Voyants et malvoyants en tandem dans les rues de Liège

Une cinquantaine de tandems, et donc une centaine de cyclistes, ont pris possession des rues de la ville de Liège. La plupart d’entre eux sont membre de clubs tandems pour personnes déficientes visuelles de Bruxelles, Mons, Namur, Herve et évidemment, Liège. Derrière cet événement, l’association "La Lumière", qui vient en aide aux personnes mal voyantes et aveugles et fête ses 100 ans cette année.

Pour certains participants, c’est l’occasion de s’initier à rouler en tandem, comme pour Michel, qui n’avait fait du tandem qu’une fois avec son épouse, il y a 30 ans. " Je n’ai fait qu’un seul essai pendant quelques minutes, et maintenant, je vais me lancer avec Loredana en se faisant mutuellement confiance." Loredana est déficiente visuelle depuis sa naissance, et elle, elle a découvert le tandem en 2015. Une discipline pour laquelle, elle a déjà des qualités, d’après elle. "L’aptitude, je l’ai. La résistance, je l’ai, mais la force est moins présente." Le tandem est une activité qui lui apporte aussi beaucoup de belles choses. "Cela m’apporte beaucoup de joie et cela me fait aussi beaucoup de bien, car je suis dans la nature et grâce à cette activité, je découvre des endroits, des places, que je ne pourrais voir autrement. Ce qui est aussi d’une grande richesse, est la rencontre avec le pilote. Ce n’est jamais le même pilote qui nous accompagne. Je fais aussi connaissance avec d’autres personnes. Et cet événement est aussi l’occasion de partager nos expériences."
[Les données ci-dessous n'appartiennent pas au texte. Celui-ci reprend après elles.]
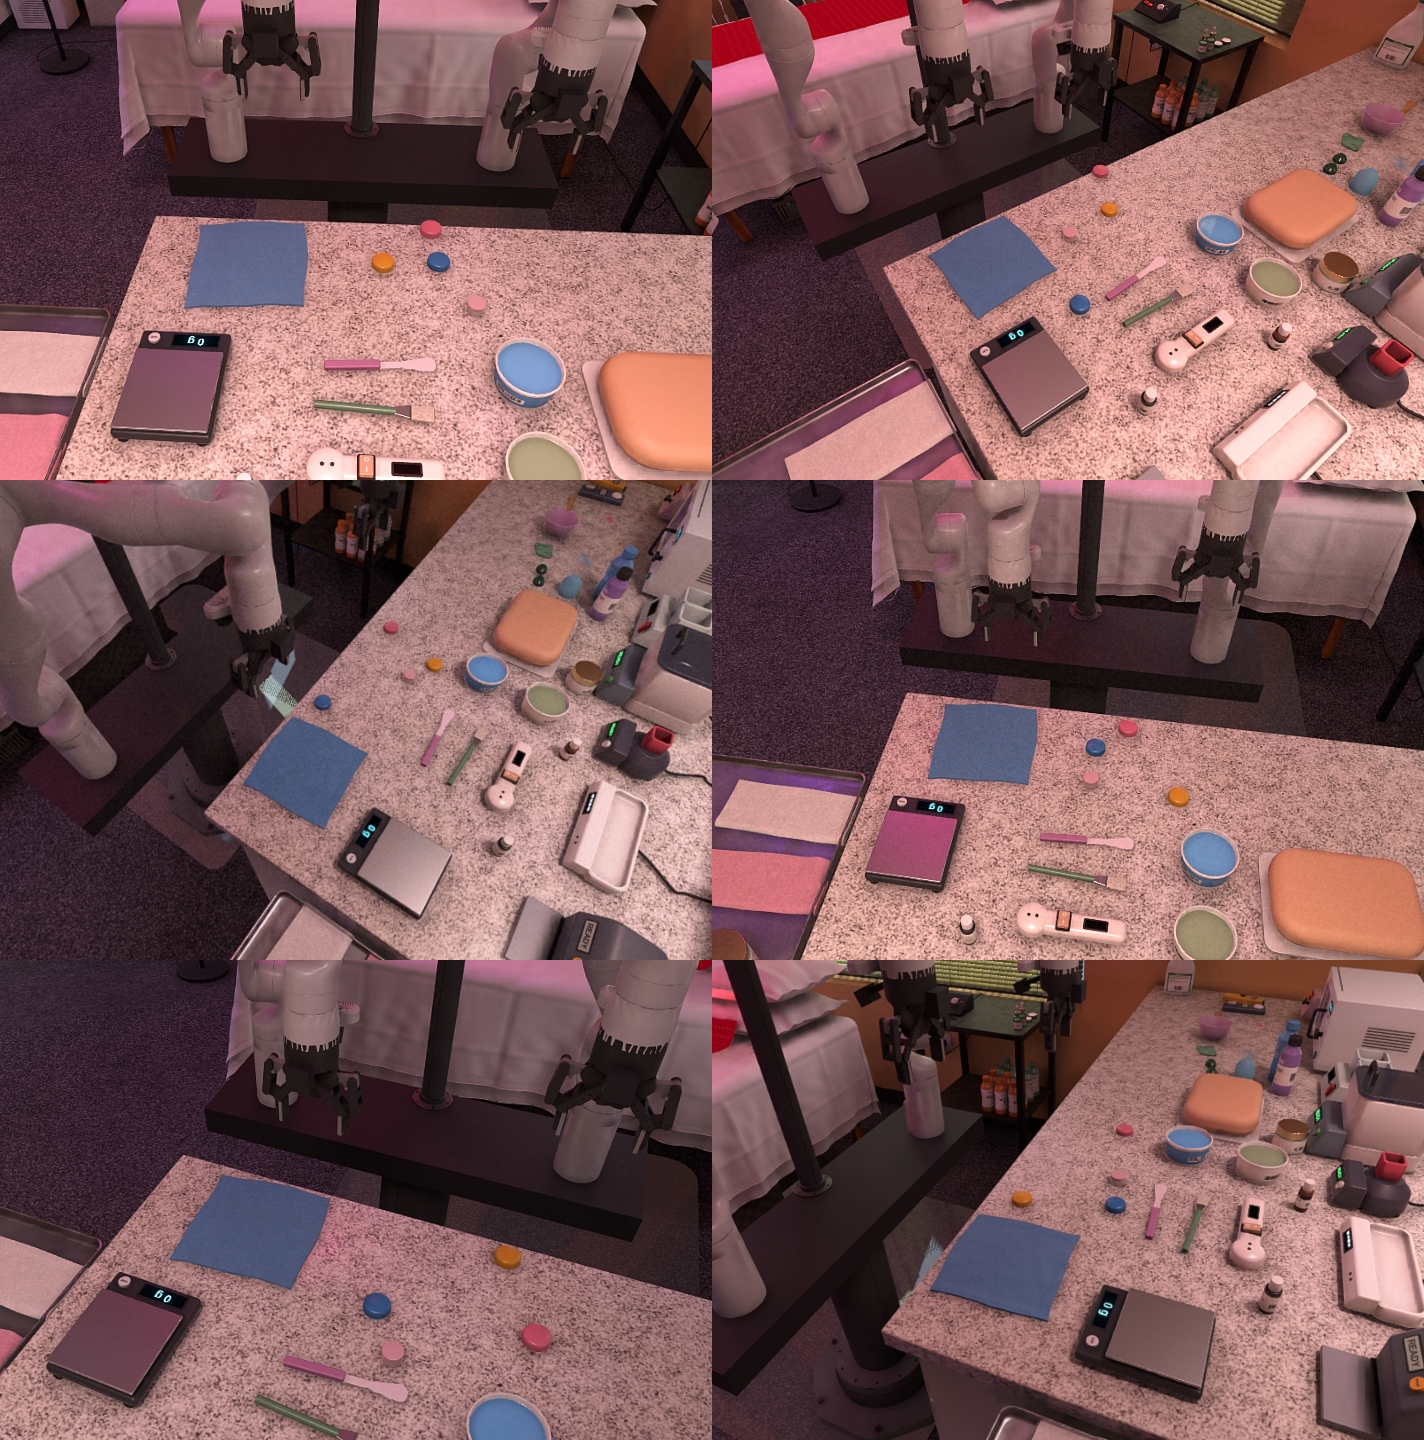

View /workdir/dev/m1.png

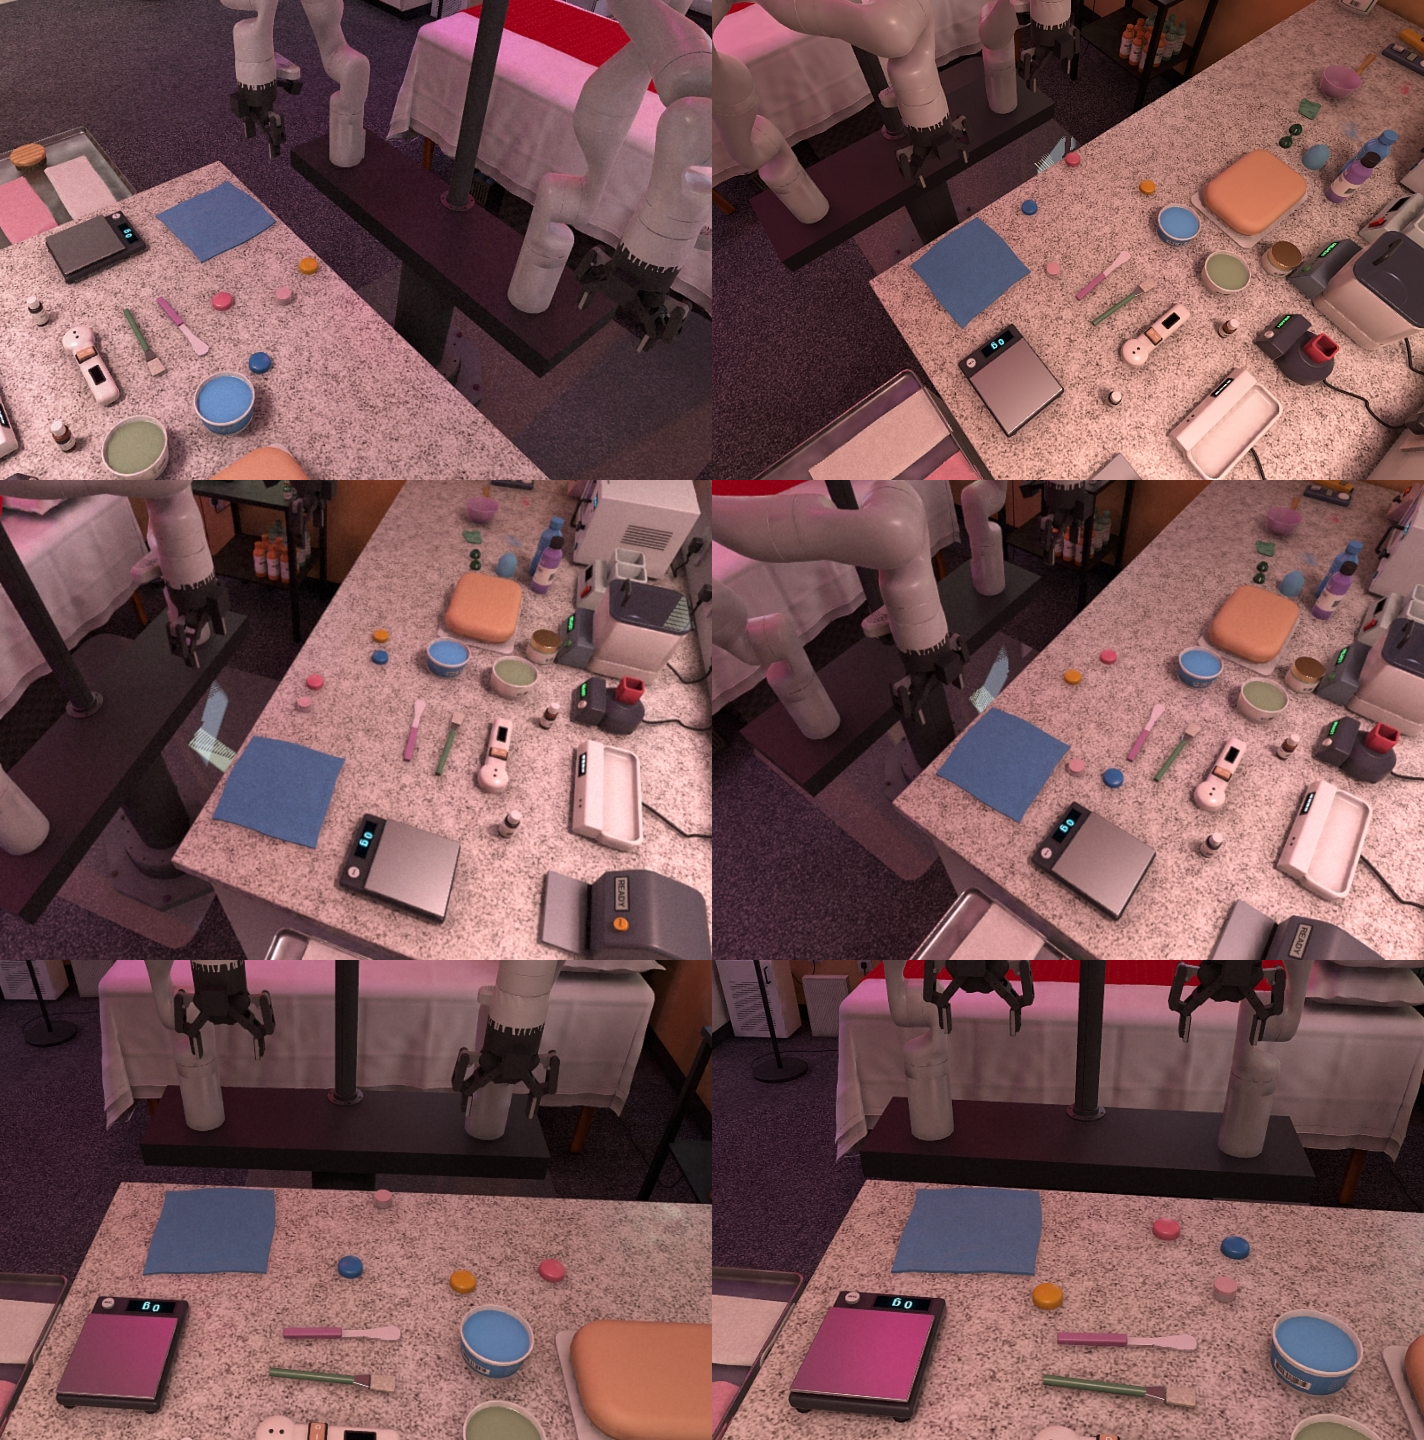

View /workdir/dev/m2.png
Parmi d’autres cyclistes présents à cet événement, le plaisir est également le mot qui revient dans leur bouche lorsqu’ils évoquent cette matinée sur le tandem. Pour Emma, atteinte de la polio, une maladie qui provoque une paralysie musculaire, "C’est vraiment de la liberté. C’est la liberté de faire quelque chose et de faire quelque chose avec d’autres, " raconte la jeune femme. Pour Michel, en tandem avec Emma, rouler en tandem n’a pas été sans difficultés." Ce qui a été difficile était la faible vitesse. Avec ce vélo, quand on ne va pas assez vite, c’est compliqué de rester droit. Je secoue donc Emma un peu de gauche à droite, mais j’essaye de garder le cap." confesse-t-il. Pour fonctionner correctement, la clé est la communication, et la coordination entre le pilote et son équipier, comme l’explique l’organisateur de cette balade en tandem, Dominique Jacquemin,"les deux pédaliers sont reliés. On ne sait donc pas pédaler l’un sans l’autre. Il faut une grande coordination. Si l’équipage ne fonctionne pas, le tandem n’avance pas."